Building Trust with your Foster Child.


Photo:  “Trust” by Victor Nuno (Courtesy of Flickr)

  Post by:  Dr. John DeGarmo
A few months back, I had a foster teen placed in my home, one who came from a life of hardships and betrayals. To be sure, this young teenage boy had been lied to so many times by his mother and various step fathers, had been abused by some of the step fathers, and had been neglected by his mother for much of his young life. It was no wonder that when he was placed into my home, he did not trust me or my wife. Indeed, why should he trust us? This young boy, who had been hurt so deeply in various ways, did not know my family, and did not want to be placed into our home. After all, we were strangers to him. As a result, there were a great many issues of trust in our home for the first few weeks and months, and it resulted in a time of stress for not only my wife and I, but for all in the house.
When a child is suddenly taken from his home, and from his family, and placed in a home against his will, there are bound to be issues of trust. One way to combat this is to create a trusting and nurturing environment within your own home. Let your foster child know as early as possible that he is welcome in your house. Along with this, you will want to let your foster child know that your house is a safe one, and that he will not come to harm in your home. Not only do you want to let your foster child know this when he joins your family, it is just as important to remind him of this as often as possible. You want to show your foster child that you value him as a person, and that he is important. What he says, what he thinks, what he believes; your foster child needs to realize that all of these are important. For some children, this might be a new experience, as they have never been shown value before.
Trust can also be built by showing your foster child that you care for him. Building a trusting relationship means showing your foster child that you are concerned for his well being, physically, emotionally, and mentally. Showing compassion for your foster child is an important part of building a healthy relationship, as he needs to know and feel that you care for him. After all, close relationships between children and adults is a central part of avoiding further risky behavior. Trust, though, does take time, and for some foster children, it may take a very long period of time. Remember, you are planting seeds, here; seeds of trust that you may never see come to fruition.

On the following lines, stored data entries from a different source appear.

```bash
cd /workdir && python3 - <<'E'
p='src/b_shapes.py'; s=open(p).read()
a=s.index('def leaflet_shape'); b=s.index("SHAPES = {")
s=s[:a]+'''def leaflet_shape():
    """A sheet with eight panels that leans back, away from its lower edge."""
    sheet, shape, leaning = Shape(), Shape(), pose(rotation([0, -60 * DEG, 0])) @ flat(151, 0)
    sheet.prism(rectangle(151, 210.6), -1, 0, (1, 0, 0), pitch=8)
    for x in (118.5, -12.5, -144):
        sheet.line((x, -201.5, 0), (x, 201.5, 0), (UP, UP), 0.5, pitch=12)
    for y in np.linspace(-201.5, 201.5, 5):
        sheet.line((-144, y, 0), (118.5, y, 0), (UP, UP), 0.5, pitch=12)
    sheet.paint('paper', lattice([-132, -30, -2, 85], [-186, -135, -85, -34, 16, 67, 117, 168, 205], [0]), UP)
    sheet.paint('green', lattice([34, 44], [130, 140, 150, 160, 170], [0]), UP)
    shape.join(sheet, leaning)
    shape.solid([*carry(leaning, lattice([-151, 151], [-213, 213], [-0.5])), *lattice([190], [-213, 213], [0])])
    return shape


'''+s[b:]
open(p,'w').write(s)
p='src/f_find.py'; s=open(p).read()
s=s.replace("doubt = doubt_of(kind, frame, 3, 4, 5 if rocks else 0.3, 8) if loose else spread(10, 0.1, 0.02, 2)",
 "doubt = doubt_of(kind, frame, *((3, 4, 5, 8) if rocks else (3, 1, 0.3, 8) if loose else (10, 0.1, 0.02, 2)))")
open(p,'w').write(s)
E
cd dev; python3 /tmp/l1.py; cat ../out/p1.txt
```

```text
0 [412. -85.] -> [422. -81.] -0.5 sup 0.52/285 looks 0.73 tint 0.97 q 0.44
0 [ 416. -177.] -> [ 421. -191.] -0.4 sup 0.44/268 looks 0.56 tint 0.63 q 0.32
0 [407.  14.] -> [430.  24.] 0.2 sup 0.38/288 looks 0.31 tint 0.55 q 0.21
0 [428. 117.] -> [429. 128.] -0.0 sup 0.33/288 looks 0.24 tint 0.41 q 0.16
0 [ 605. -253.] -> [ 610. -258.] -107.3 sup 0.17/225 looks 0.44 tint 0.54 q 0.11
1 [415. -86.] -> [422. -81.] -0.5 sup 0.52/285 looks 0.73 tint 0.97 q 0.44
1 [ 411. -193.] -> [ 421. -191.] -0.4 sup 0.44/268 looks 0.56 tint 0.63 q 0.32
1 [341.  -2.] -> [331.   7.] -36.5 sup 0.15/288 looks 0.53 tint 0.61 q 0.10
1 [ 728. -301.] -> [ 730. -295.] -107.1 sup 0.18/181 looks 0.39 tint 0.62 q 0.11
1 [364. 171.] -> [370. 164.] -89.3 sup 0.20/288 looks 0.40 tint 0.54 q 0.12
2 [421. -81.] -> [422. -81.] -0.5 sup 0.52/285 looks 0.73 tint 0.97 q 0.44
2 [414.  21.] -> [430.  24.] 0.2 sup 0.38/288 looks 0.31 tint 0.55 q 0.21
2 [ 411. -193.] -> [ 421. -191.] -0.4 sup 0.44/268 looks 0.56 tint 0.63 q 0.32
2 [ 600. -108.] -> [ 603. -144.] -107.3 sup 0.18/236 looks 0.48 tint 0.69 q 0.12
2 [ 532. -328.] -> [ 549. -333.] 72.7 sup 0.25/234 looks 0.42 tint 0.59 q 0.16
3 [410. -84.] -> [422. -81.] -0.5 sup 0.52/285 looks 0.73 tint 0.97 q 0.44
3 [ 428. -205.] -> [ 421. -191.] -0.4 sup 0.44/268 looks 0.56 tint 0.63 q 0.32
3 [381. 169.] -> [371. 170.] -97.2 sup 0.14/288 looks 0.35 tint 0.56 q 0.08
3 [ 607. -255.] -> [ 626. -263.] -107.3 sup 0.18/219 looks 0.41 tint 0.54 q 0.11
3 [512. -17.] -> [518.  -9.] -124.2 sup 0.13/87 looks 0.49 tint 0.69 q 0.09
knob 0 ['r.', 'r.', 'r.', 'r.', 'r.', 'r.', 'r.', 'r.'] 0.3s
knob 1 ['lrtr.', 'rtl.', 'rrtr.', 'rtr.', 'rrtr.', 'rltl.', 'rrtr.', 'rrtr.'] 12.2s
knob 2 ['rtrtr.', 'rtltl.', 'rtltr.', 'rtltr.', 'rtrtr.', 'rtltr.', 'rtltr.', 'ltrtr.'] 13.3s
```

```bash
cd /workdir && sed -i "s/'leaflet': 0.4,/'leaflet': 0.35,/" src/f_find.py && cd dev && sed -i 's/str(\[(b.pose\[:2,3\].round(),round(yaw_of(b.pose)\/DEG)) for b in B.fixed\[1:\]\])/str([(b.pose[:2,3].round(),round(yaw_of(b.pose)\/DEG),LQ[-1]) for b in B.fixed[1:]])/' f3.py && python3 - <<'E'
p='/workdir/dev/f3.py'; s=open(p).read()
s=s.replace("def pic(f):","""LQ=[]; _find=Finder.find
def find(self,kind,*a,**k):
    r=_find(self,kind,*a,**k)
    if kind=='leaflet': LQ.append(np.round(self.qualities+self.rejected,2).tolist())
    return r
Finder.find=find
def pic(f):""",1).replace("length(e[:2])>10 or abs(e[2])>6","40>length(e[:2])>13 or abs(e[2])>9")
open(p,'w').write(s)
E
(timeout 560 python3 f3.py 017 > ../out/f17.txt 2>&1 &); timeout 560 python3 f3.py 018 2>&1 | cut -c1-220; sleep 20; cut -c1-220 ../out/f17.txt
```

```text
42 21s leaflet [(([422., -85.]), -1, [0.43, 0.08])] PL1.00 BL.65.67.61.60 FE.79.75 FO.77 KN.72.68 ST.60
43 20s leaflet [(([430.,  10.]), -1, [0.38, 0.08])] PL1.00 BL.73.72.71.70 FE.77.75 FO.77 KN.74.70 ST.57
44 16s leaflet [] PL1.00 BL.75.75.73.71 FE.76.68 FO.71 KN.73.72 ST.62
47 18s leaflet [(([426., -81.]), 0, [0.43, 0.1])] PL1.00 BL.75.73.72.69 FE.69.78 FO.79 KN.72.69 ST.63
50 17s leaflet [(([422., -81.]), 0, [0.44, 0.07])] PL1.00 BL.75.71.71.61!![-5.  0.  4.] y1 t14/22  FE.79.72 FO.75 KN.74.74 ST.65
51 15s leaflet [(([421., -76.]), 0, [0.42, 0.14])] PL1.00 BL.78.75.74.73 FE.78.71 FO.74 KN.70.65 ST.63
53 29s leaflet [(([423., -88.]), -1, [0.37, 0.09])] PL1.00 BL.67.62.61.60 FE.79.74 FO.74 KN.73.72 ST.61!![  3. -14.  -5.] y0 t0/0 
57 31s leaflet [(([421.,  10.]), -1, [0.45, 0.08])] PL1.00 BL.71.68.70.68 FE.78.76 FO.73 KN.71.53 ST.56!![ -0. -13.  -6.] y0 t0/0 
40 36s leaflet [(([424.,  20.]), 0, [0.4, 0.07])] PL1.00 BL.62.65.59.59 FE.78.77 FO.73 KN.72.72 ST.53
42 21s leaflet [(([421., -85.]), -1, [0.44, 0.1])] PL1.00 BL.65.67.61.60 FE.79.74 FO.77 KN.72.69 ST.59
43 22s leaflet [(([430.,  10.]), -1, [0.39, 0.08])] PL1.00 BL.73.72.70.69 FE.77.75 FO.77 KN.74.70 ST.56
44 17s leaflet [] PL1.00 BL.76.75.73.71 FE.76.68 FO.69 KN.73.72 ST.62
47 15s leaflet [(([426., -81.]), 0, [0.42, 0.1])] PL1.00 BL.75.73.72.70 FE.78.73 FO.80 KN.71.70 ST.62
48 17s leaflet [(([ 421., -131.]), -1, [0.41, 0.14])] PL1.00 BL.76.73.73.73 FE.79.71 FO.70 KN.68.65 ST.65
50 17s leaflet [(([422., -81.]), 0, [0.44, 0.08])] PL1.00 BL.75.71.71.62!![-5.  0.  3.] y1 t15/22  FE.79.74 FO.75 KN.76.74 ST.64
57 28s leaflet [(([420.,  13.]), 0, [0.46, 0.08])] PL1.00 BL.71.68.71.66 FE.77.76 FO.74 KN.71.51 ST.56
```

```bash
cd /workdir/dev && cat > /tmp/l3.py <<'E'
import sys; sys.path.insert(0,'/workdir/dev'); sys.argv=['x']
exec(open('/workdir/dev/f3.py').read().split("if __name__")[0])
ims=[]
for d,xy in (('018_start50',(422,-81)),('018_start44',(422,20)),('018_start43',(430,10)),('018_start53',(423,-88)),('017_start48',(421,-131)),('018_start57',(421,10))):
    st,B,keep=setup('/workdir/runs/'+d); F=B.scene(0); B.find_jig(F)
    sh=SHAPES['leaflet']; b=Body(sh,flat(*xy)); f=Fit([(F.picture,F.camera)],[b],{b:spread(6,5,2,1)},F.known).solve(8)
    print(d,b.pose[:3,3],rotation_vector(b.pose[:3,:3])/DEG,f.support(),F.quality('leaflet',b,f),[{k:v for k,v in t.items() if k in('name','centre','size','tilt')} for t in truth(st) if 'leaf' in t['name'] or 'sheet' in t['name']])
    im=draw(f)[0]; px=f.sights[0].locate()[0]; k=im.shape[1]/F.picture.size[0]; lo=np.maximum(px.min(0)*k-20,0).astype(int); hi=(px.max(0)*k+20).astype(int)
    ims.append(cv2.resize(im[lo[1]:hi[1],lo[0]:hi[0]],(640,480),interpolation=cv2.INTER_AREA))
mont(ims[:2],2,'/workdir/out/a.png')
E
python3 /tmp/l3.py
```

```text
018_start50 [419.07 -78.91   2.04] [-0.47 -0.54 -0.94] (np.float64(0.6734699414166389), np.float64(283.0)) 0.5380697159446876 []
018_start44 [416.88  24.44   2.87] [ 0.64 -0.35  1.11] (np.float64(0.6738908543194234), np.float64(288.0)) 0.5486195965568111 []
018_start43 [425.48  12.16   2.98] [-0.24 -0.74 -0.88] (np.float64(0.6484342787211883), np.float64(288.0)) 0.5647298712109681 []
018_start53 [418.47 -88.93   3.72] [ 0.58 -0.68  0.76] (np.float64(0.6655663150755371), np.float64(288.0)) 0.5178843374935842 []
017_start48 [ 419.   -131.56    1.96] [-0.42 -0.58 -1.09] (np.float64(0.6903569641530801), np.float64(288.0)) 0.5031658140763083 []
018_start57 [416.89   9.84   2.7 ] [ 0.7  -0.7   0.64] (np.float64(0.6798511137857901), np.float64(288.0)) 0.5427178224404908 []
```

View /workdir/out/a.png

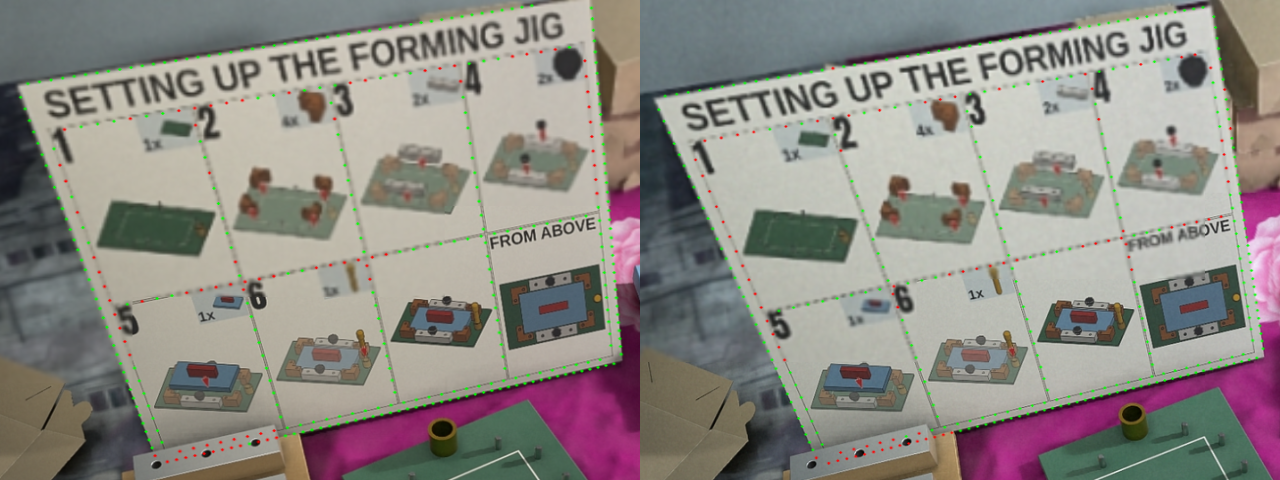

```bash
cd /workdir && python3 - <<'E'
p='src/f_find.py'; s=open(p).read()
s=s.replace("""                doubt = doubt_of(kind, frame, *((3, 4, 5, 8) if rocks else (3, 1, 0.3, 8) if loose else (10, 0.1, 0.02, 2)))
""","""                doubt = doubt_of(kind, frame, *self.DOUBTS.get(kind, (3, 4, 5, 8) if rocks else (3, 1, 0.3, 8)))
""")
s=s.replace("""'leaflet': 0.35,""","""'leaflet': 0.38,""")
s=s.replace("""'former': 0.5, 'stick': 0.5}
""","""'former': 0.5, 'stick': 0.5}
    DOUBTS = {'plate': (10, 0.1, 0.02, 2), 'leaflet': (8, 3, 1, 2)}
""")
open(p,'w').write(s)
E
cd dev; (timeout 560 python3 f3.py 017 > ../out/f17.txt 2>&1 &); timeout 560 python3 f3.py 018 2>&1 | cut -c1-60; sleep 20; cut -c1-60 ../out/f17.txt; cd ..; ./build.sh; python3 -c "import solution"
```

 Dr. John DeGarmo has been a foster parent for 11 years, now, and he and his wife have had over 40 children come through their home.   He is a speaker and trainer on many topics about the foster care system, and travels around the nation delivering passionate, dynamic, energetic, and informative presentations.  Dr. DeGarmo is the author of Fostering Love: One Foster Parent’s Story, and the new book The Foster Parenting Manual: A Practical Guide to Creating a Loving, Safe and Stable Home.  He also writes for a number of publications and newsletters, both here in the United States, and overseas.  Dr. DeGarmo can be contacted at drjohndegarmo@gmail, through his Facebook page, Dr. John DeGarmo, or at his website, www.drejohndegarmo.com.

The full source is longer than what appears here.